SINCE TEMPERATURE LEEWAY WAS TO BE ALLOWED BIDDERS (AN INTENT WHICH WE THINK IS REASONABLY CLEAR FROM A READING OF THE SPECIFICATION, NOTWITHSTANDING THE USE OF PARENTHESIS AND THE NOTATION "MAX." ASSOCIATED WITH THE 1200 DEGREES F. AND 1800 DEGREES F. TEMPERATURES), WE DO NOT AGREE THAT DORR-OLIVER'S USE OF 1200 DEGREES F. WAS NONRESPONSIVE TO THE SPECIFICATION. THE USE SIMPLY CONFORMED TO ONE OF THE TEMPERATURE LIMITS IMPOSED ON ALL BIDDERS. THE DECISION TO USE THIS LIMIT (OR ANY OTHER TEMPERATURE LEVEL BETWEEN 1000 DEGREES F.-1200 DEGREES F.) WAS WITHIN THE INFORMED DISCRETION OF EACH BIDDER. EACH BIDDER'S DECISION WAS OBVIOUSLY BASED ON COMPETITIVE AND CAPITAL OPERATING COST "TRADE-OFF" CONSIDERATIONS. TO THE EXTENT ALL BIDDERS WERE COMPETING WITHIN THE SAME TEMPERATURE RANGE, COMPETITION WAS HAD ON AN EQUAL BASIS.
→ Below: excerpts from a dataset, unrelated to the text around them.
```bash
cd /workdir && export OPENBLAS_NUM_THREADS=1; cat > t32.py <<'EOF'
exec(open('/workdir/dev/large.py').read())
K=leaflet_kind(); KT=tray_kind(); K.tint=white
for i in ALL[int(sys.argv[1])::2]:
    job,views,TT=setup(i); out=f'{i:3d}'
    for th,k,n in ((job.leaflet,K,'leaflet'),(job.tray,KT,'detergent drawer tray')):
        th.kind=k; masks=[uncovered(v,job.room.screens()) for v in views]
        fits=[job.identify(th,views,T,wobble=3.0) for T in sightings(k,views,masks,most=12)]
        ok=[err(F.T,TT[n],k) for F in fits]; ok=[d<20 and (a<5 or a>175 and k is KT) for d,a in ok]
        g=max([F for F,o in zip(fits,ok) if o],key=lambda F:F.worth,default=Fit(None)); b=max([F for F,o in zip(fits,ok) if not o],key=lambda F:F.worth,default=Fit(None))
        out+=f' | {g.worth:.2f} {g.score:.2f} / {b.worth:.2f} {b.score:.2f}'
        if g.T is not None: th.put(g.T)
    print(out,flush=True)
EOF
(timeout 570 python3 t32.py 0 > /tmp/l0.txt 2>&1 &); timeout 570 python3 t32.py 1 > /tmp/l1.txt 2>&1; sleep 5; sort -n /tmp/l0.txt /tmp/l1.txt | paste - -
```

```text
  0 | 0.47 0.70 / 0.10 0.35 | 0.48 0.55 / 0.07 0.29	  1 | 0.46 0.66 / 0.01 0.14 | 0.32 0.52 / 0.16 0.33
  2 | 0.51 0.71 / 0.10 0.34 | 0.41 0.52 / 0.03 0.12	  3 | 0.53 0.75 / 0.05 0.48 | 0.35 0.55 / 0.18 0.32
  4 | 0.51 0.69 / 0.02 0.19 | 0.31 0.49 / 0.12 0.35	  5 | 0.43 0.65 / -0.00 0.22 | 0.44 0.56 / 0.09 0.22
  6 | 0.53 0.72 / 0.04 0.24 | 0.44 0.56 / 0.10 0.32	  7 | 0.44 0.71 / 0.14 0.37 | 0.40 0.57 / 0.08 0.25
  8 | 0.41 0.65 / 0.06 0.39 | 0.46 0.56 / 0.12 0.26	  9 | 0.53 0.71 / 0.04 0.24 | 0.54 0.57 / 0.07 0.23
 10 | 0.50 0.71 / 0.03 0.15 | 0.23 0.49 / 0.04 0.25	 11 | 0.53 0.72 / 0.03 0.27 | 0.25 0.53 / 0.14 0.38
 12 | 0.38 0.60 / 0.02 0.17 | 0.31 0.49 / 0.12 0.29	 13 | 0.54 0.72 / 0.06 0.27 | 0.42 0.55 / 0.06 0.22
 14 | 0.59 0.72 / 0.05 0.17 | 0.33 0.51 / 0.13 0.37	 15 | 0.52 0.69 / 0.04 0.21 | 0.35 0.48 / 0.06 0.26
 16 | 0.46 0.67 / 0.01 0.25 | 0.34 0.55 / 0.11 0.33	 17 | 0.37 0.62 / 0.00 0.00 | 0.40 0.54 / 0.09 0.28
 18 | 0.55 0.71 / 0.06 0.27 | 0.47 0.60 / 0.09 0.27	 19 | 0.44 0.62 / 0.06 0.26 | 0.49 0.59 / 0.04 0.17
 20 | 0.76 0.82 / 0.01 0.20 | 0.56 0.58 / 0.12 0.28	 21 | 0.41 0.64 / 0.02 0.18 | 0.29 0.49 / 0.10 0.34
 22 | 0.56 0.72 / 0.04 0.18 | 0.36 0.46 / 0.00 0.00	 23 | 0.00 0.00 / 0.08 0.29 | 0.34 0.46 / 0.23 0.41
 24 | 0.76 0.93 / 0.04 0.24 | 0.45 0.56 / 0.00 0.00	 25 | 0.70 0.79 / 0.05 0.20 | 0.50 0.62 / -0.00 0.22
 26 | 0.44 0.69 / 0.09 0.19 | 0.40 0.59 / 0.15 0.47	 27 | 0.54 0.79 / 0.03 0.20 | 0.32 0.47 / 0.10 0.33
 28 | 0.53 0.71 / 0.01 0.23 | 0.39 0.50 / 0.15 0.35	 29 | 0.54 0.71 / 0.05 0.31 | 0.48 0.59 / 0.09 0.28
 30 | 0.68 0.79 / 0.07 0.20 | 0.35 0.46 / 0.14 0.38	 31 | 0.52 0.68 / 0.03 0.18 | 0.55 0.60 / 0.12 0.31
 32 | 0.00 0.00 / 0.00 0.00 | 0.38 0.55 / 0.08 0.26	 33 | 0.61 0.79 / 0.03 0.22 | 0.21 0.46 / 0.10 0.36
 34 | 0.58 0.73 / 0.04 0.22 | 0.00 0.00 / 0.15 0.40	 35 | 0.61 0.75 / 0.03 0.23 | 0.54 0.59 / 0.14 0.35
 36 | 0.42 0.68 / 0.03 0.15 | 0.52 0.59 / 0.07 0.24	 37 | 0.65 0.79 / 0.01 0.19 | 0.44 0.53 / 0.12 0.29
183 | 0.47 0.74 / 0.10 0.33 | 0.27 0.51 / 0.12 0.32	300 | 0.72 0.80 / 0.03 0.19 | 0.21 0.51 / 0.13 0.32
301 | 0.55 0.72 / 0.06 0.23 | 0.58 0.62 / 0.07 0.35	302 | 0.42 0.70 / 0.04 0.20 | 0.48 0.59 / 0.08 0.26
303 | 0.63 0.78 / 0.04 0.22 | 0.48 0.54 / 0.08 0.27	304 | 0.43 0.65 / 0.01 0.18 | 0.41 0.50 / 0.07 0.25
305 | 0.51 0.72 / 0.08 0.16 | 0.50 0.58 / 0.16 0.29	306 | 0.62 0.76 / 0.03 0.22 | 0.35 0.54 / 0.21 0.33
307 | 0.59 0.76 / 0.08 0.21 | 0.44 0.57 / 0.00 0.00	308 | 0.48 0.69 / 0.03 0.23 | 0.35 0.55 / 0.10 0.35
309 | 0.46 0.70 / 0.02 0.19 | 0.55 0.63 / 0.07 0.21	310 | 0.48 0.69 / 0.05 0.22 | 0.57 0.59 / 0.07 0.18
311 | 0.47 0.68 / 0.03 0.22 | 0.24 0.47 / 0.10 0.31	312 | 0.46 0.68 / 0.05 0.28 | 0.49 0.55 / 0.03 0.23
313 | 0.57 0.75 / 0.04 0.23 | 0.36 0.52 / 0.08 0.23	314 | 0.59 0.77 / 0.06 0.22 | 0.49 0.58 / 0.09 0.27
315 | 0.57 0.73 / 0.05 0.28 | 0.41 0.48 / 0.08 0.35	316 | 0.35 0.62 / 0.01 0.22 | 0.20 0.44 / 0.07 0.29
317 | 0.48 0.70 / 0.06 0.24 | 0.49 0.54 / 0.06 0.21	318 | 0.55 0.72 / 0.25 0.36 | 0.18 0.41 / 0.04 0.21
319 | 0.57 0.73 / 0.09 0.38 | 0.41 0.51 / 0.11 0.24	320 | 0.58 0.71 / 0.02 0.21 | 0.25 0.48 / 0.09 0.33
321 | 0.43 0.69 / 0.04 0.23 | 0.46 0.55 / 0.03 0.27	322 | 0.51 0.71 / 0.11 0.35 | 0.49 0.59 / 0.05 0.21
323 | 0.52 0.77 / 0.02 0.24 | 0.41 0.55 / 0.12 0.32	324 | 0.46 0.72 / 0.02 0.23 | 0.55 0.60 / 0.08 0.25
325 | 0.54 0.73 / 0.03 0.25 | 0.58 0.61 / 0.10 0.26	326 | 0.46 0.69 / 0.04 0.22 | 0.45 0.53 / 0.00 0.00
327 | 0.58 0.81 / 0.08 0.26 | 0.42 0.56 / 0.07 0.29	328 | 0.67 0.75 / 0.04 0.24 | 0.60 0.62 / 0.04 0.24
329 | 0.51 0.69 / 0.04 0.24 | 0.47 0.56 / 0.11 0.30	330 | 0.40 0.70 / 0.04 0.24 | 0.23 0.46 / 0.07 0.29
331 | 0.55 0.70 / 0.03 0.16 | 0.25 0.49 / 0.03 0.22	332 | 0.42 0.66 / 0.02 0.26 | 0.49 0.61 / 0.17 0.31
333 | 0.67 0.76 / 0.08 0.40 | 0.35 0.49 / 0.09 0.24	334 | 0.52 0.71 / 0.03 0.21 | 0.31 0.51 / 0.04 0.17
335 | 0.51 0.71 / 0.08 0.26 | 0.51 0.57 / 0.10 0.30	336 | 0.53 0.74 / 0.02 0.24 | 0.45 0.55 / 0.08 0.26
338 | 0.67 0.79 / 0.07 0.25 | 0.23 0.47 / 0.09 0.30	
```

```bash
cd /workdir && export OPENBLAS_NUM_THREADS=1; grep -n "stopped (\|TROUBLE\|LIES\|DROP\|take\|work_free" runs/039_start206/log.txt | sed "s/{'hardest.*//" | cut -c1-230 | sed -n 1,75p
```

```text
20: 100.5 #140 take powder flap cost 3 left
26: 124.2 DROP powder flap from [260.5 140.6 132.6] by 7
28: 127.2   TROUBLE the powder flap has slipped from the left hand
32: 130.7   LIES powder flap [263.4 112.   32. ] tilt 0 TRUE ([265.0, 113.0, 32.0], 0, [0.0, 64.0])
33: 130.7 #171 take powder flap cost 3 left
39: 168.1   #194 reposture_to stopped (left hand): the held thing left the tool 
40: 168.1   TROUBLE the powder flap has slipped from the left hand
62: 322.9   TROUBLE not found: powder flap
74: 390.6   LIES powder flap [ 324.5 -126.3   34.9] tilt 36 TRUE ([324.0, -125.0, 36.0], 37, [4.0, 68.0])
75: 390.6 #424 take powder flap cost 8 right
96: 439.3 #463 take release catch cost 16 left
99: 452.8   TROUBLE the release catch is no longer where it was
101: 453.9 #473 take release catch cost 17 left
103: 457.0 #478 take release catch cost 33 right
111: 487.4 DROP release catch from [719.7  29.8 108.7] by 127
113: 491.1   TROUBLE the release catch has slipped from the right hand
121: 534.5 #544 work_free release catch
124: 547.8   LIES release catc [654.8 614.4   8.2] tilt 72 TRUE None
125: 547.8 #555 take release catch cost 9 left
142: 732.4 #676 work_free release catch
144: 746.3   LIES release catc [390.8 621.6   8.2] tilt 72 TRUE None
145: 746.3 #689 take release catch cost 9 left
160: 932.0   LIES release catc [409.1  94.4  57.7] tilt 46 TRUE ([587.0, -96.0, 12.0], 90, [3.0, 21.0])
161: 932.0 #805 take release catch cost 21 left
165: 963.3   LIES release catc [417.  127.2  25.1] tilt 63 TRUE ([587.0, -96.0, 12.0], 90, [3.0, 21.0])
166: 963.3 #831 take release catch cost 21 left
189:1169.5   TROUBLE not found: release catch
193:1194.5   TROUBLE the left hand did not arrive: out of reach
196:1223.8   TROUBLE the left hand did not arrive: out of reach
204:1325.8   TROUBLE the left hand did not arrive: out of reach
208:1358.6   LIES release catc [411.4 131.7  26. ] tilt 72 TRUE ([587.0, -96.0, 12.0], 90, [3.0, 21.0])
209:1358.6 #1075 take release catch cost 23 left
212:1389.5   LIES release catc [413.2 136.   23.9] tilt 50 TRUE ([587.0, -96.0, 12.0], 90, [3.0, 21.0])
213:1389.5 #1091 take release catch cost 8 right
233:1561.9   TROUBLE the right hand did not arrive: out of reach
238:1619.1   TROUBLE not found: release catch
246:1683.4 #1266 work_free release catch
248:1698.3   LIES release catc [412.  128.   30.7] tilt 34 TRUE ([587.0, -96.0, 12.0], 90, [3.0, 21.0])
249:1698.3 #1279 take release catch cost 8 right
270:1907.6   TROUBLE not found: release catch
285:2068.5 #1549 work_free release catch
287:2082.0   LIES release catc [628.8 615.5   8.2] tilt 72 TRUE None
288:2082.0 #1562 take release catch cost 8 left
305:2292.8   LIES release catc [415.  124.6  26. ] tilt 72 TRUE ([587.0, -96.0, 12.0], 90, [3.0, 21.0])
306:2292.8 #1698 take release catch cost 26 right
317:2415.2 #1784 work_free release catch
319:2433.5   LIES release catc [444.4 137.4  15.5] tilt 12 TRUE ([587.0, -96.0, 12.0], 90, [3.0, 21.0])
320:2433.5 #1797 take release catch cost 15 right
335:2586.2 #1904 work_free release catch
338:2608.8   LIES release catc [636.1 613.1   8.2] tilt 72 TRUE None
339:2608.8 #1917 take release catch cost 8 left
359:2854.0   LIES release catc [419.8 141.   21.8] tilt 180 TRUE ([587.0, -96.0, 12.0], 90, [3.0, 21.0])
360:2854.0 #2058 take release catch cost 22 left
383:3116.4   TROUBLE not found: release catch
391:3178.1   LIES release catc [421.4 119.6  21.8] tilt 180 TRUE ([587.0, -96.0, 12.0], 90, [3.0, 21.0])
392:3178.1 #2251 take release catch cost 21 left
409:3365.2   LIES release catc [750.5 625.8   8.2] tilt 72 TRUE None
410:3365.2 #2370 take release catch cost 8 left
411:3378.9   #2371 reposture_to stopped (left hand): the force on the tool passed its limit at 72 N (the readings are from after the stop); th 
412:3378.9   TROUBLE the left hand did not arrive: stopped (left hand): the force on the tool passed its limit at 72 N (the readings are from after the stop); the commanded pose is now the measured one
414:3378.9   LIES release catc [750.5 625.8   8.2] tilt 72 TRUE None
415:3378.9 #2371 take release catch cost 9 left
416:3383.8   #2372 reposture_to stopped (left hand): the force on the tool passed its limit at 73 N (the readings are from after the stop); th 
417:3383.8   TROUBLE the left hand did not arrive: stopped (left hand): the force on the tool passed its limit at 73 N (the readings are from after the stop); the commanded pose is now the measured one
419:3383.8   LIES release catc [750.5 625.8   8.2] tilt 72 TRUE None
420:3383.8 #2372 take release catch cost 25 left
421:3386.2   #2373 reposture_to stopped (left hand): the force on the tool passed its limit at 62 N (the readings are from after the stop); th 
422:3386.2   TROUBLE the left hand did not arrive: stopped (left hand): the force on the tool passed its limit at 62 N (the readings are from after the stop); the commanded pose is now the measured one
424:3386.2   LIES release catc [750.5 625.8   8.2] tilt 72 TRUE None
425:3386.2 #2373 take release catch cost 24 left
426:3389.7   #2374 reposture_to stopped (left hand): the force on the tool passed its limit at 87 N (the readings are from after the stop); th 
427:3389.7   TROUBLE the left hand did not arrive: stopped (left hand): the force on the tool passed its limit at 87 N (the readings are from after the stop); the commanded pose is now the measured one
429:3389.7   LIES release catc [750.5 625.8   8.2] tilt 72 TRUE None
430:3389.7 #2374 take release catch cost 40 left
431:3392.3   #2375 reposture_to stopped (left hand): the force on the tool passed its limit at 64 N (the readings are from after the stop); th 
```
THUS, WE FIND RATIONAL SUPPORT FOR THE PROCUREMENT DECISIONS QUESTION BY COPELAND.

CONCLUSION

WE FIND NO BASIS TO QUESTION EPA'S ENFORCEMENT OF THE COMPETITIVE BIDDING REQUIREMENT OF THE SUBJECT GRANT AGREEMENT INSOFAR AS THE AWARD TO DORR- OLIVER IS CONCERNED.